Obwohl in den Behörden keine Zahlen zu bekommen sind, die die Effekte der Gewoba-Mieterhöhung kalkulieren, wird dadurch ein genereller Trend verstärkt: Im Jahr 1996 wurden im Land Bremen noch 109,5 Millionen Mark Wohngeld an 58.483 Haushalte gezahlt. 1997 erwartet das Bauressort einen Anstieg auf 124 Millionen Mark. Die Beamten rechnen mit einer weiteren jährlichen Steigerungsrate beim Wohngeld von sieben Prozent.
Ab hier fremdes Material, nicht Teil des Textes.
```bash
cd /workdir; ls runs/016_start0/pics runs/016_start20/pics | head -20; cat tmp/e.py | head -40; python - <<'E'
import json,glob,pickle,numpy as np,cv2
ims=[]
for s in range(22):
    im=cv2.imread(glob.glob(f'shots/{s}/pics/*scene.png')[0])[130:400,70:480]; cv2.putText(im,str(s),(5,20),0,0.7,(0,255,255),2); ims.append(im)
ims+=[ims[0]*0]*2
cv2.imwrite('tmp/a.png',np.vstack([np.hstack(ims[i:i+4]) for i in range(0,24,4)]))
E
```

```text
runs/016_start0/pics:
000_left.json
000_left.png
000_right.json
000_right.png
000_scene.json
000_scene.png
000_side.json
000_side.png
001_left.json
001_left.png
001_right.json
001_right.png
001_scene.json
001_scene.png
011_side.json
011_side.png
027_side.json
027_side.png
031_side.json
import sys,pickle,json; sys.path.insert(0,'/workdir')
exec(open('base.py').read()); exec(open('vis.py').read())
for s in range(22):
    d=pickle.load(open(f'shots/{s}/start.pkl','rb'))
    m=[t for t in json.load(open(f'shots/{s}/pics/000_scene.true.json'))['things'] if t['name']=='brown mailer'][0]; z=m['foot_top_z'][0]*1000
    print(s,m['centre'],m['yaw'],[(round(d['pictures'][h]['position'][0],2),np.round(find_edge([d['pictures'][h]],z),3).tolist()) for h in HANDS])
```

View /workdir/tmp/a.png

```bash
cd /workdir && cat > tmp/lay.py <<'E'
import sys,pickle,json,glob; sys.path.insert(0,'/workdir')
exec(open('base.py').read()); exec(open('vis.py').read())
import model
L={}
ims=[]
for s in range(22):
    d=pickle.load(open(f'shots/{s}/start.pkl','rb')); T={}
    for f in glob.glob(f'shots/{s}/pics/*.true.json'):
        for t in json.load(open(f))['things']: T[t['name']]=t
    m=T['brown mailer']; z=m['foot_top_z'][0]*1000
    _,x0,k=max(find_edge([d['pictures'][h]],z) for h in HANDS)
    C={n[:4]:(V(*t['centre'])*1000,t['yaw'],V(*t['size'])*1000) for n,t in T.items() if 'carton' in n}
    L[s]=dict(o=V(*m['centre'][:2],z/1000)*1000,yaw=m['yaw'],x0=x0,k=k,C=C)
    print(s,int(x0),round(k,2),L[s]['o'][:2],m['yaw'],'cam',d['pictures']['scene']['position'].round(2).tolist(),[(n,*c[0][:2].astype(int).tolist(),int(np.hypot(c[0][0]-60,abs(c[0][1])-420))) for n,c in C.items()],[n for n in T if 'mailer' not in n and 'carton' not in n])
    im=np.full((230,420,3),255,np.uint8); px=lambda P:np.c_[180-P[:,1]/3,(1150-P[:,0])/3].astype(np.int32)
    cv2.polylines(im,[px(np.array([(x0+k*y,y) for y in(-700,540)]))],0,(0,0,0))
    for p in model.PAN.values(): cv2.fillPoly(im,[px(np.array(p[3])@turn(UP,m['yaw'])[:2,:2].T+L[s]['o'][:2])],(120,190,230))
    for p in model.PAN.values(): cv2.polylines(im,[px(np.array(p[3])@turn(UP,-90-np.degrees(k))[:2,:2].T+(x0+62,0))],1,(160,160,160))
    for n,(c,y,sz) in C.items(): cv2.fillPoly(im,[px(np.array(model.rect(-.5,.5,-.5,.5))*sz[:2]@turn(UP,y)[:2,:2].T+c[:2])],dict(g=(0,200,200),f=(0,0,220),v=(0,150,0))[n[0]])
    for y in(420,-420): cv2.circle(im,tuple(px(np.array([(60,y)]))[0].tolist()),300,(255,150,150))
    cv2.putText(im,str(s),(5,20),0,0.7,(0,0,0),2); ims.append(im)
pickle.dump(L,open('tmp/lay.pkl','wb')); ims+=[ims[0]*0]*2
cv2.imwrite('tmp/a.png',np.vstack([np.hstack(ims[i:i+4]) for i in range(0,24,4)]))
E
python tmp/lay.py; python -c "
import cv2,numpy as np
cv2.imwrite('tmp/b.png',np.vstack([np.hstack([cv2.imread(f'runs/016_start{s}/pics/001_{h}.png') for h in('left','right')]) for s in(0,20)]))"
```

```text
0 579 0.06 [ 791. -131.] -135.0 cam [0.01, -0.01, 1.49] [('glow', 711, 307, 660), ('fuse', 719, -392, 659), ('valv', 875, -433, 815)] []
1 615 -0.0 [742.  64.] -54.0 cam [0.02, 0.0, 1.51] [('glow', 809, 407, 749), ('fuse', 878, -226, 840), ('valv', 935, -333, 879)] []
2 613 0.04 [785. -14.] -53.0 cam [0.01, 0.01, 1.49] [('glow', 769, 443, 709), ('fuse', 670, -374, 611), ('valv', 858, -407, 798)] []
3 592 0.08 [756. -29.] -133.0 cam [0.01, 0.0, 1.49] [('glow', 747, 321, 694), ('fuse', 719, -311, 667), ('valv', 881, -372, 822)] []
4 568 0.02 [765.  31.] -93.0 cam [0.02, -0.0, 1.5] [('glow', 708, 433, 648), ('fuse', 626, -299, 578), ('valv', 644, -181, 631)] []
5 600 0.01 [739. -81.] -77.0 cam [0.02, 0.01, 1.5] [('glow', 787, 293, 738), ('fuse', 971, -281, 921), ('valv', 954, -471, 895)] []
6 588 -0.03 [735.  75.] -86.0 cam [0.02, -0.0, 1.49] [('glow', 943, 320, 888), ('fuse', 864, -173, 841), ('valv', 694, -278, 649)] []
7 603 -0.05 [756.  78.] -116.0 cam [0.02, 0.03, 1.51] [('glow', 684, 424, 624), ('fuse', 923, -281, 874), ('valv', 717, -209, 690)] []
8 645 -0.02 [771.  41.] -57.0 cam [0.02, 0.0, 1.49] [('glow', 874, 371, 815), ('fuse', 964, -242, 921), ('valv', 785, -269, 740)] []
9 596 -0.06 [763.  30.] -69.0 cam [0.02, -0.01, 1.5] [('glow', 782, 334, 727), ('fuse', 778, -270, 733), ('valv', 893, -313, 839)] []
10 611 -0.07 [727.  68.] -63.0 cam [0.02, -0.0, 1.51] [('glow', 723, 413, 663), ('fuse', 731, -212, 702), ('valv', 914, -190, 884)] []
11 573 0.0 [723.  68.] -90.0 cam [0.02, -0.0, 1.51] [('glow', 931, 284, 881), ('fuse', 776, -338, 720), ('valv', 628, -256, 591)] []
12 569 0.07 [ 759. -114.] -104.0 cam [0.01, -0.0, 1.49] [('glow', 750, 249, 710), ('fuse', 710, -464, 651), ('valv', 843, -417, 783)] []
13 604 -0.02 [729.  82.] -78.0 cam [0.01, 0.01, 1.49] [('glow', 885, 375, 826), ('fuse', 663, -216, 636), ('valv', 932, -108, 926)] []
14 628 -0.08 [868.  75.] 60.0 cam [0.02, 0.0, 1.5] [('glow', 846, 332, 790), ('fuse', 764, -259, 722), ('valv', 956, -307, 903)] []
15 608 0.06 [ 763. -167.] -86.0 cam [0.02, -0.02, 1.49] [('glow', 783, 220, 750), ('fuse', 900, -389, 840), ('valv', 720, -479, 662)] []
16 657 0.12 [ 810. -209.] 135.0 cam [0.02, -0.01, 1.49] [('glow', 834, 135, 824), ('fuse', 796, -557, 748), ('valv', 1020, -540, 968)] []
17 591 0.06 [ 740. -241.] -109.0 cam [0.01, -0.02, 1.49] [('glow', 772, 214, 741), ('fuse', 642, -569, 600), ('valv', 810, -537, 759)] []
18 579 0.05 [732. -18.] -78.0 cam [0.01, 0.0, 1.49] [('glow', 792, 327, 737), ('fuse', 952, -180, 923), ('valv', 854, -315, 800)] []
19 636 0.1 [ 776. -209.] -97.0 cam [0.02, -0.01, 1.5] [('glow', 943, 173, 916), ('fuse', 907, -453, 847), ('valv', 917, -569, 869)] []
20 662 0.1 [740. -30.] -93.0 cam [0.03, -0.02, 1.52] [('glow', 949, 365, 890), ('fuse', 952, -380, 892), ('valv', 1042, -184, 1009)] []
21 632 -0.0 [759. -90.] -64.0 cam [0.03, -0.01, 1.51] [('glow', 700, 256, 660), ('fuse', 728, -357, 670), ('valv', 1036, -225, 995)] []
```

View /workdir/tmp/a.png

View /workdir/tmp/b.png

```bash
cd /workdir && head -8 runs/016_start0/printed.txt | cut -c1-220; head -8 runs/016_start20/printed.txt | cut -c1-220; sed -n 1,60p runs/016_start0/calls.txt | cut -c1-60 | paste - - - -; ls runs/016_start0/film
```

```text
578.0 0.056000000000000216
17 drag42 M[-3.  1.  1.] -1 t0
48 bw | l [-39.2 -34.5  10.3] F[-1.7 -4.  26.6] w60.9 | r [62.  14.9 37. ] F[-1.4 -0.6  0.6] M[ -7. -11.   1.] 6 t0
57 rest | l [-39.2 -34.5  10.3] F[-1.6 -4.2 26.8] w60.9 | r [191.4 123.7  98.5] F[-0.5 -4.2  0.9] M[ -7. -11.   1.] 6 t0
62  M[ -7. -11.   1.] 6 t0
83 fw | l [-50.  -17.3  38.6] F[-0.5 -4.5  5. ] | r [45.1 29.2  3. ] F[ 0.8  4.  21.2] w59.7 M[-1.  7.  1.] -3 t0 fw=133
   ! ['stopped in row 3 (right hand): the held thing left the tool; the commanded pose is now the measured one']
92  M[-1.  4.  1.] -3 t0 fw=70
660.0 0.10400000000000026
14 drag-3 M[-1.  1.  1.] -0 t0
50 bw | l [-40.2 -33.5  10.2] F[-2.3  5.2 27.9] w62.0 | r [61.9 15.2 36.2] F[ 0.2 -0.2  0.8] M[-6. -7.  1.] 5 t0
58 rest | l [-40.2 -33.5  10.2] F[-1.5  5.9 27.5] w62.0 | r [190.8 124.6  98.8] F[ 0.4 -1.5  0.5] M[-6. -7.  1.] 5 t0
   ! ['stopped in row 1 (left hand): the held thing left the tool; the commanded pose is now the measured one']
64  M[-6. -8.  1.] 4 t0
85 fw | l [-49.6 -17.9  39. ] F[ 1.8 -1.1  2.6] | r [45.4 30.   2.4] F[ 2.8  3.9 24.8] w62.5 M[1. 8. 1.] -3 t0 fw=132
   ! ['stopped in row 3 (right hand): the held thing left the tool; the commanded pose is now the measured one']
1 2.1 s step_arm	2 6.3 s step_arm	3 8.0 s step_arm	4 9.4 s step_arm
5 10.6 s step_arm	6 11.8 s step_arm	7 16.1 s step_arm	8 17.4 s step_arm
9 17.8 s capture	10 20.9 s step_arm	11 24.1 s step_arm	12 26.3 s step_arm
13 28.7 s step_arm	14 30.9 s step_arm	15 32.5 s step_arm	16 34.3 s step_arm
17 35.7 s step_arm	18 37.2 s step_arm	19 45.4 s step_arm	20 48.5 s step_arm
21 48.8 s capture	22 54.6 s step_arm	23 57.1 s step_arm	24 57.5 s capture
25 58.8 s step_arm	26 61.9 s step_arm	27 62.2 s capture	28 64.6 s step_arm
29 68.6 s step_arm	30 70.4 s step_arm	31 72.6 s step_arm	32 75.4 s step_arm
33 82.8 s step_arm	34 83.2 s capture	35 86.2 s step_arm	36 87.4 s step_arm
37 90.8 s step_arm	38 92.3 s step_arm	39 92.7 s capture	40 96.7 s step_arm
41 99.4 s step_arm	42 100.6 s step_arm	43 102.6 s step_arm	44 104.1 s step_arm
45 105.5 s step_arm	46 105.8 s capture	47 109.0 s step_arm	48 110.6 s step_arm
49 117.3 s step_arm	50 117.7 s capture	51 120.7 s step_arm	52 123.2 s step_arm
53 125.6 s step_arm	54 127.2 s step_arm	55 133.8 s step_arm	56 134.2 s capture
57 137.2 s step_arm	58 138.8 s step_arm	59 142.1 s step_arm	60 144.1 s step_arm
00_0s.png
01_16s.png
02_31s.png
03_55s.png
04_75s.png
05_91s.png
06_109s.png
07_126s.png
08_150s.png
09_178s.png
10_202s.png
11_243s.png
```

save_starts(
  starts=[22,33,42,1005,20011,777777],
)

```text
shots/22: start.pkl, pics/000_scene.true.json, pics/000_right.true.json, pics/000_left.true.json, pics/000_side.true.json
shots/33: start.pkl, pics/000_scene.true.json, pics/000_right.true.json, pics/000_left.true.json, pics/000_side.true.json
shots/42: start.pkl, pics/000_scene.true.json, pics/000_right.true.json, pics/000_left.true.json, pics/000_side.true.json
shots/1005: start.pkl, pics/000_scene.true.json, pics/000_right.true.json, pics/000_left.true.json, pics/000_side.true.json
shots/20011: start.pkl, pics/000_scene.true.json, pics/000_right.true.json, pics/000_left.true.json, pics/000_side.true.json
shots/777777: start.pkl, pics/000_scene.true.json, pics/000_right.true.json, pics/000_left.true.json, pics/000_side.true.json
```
Die Mietsprünge der vergangenen Jahre sowie die hohe Arbeitslosigkeit werden als Begründungen angeführt.

Die Gewoba wird in den kommenden Wochen ihre Mieter in der Neuen Vahr per Brief auffordern, der Mieterhöhung zuzustimmen und ihren gesetzlichen Anspruch auf Wohngeld zu überprüfen. Stimmt der Mieter nicht zu, wird die Miethöhe gerichtlich überprüft. Bereits herausgeschickt hat die Gewoba Briefe, in denen ihre Mieter gefragt werden, ob sie bisher eine Fehlbelegungsabgabe an das Wohnungsamt bezahlen, weil sie über den zulässigen Einkommensgrenzen für eine Sozialwohnung lagen. In diesem Fall darf die Miete auch um mehr als 30 Prozent angehoben werden.

Die bisherige Fehlbelegungsabgabe bleibt allerdings die Obergrenze. Wer keine Angaben macht, den kann die Gewoba verklagen und so zur Auskunft zwingen.